Aside - Yet, Again: You see, wild birds tend to run, hide, flush and repeat! Decades of experience teaches that carrying a shotgun at the ready when afield is not only safer but offers a more reliable shooting platform when you spy your dog on point and the starting flag goes up! It becomes a race between bird and caninid beast; one of the creatures involved is sure to bolt!
Acting fast, you sling the gun off your shoulder, scattering shells like seed across the countryside all in the same motion! Loading the right barrel with lip balm and a standard round in the left, you hastily slam a thumb (or carefully groomed beard) in the breech! Freeing yourself, you use the digit that wasn’t crushed numb to thumb the safety forward; all the while locating a wildly flushing target in frantic escape!

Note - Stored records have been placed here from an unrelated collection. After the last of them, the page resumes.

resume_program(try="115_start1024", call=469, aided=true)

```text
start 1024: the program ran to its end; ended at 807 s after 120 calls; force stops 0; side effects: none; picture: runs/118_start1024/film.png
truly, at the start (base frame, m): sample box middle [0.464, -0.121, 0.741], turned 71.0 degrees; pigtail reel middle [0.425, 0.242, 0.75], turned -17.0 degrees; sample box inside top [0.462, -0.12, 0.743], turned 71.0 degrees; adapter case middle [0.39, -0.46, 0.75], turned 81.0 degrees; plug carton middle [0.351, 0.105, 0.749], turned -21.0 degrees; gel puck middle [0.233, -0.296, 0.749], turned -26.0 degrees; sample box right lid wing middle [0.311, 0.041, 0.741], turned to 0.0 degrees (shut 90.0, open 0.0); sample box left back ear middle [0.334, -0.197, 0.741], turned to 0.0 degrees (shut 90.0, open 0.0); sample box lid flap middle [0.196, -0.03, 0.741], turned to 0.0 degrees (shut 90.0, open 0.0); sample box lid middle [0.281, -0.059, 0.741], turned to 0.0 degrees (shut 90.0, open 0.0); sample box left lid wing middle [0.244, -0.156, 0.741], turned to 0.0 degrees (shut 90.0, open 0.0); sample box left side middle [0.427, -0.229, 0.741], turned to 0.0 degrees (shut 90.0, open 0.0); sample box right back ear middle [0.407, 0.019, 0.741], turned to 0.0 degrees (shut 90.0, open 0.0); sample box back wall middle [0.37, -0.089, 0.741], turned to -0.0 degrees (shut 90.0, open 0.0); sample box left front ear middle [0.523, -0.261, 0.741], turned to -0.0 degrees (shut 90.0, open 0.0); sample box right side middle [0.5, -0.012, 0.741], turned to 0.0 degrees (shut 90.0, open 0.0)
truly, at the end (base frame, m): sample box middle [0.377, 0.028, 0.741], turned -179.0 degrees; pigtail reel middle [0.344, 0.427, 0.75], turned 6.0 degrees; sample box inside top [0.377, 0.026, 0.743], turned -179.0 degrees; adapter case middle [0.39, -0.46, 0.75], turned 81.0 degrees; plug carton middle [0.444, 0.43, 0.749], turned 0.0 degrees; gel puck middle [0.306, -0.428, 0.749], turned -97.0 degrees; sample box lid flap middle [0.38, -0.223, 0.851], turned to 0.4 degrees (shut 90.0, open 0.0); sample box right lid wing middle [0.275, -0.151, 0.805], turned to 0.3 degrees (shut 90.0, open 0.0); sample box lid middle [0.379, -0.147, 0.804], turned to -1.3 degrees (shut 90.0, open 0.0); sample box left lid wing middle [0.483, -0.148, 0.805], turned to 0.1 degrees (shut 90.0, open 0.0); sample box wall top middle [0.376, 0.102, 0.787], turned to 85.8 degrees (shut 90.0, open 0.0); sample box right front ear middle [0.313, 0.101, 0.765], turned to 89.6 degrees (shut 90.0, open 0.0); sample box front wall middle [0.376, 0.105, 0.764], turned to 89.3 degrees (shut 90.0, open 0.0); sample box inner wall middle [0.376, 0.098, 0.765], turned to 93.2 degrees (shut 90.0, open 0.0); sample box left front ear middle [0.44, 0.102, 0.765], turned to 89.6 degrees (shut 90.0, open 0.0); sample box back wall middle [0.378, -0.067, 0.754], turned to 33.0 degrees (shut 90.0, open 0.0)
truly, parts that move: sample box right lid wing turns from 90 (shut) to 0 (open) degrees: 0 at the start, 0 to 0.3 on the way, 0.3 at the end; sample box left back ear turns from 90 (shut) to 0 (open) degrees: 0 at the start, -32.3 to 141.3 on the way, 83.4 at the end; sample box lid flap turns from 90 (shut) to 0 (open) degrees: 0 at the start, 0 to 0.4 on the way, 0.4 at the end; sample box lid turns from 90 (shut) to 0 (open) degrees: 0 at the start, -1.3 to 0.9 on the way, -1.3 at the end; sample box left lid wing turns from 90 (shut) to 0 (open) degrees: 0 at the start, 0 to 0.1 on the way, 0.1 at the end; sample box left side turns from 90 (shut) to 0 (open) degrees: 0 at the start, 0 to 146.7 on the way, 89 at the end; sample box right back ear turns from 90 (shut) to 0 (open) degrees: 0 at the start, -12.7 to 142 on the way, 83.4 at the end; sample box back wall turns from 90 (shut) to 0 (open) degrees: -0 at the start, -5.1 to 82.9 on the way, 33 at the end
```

Face it, the level of coordination and calculation would have made the astronauts on Apollo Thirteen throw up their arms and say, “Screw it”! And the birds that somehow evaded your dog’s expensive nose only to flush out from under your unsuspecting cuffed pant legs?! “Fu-get’a bout it”!
Though firmly established as a card-carrying member of the old-guard, I’m very comfortable with a group that impressively dresses much like my grandfathers might have, had they hunted. And doing so while pocketing more powerfully compact computing devices on their person than what most former Soviet-Bloc nations use to track their satellites.
To continue to be relevant, hunters need to welcome anyone with some shared sense of values. We could use more investors to carry on all the sound conservational practices developed, and almost exclusively financed, by outdoor harvesters. We can all learn something new. In mentoring the Hipster Hunter, I have learned, first-hand, the complexities of looking and smelling good while shooting poorly.
We have all started from someplace. Welcome, new hunters, whoever you are!